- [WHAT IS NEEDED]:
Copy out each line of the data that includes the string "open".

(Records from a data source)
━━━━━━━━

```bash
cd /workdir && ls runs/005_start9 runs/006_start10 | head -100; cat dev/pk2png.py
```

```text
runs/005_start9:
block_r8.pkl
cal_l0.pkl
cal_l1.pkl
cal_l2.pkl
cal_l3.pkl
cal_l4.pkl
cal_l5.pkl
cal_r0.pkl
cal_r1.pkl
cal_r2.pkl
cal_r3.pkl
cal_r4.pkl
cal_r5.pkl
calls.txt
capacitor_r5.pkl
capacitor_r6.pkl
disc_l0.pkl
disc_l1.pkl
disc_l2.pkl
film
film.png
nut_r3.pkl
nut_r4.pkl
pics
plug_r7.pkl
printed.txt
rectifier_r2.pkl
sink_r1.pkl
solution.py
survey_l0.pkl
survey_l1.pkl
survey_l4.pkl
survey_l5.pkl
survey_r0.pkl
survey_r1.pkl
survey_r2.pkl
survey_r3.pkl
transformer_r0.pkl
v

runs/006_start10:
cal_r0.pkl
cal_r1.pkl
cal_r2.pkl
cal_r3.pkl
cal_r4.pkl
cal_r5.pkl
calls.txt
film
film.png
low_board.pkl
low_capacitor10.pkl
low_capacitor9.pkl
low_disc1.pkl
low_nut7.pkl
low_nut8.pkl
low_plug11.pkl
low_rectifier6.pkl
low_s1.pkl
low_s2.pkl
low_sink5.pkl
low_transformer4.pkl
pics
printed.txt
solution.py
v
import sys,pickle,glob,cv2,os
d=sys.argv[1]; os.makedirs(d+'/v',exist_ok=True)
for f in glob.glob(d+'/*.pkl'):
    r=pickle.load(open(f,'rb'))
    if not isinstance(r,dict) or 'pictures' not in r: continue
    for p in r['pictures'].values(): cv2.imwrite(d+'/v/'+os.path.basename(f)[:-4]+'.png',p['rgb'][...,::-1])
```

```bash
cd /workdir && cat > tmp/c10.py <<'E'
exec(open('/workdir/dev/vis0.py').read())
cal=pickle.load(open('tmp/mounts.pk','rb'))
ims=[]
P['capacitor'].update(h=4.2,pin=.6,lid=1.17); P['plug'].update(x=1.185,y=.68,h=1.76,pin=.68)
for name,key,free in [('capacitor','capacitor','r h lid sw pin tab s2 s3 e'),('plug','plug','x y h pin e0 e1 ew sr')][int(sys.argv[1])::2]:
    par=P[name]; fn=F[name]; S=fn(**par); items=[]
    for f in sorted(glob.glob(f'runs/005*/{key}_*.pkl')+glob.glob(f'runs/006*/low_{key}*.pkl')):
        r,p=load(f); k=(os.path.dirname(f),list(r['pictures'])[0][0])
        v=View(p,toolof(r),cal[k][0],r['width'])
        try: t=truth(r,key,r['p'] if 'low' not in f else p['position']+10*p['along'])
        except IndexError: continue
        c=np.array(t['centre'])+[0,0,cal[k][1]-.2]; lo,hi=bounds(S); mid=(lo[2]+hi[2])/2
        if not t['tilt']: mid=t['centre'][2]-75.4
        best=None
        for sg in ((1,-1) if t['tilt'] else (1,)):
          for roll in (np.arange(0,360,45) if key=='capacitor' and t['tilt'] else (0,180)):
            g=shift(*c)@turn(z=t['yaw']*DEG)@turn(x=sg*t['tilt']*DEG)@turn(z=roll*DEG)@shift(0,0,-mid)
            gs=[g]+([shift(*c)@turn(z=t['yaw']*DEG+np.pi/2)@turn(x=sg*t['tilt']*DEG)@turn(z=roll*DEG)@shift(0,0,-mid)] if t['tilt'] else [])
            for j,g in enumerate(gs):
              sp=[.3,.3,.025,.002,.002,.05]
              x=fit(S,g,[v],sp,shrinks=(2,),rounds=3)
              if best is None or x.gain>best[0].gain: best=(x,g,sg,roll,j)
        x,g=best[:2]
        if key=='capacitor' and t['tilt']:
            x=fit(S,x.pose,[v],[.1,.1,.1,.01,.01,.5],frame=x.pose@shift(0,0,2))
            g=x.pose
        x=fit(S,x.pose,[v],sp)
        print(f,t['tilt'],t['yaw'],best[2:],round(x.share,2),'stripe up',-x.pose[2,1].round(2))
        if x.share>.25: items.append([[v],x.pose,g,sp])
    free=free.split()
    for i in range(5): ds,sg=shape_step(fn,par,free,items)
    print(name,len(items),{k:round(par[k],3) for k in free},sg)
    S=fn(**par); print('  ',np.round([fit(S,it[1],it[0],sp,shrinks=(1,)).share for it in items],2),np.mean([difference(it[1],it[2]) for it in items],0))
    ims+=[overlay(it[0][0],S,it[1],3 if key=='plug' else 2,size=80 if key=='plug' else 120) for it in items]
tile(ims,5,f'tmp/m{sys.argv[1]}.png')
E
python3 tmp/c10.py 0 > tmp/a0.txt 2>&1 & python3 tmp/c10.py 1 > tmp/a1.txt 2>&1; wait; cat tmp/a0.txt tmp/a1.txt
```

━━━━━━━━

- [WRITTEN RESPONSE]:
    r=pickle.load(open(f,'rb'))
exec(open('/workdir/dev/vis0.py').read())
cal=pickle.load(open('tmp/mounts.pk','rb'))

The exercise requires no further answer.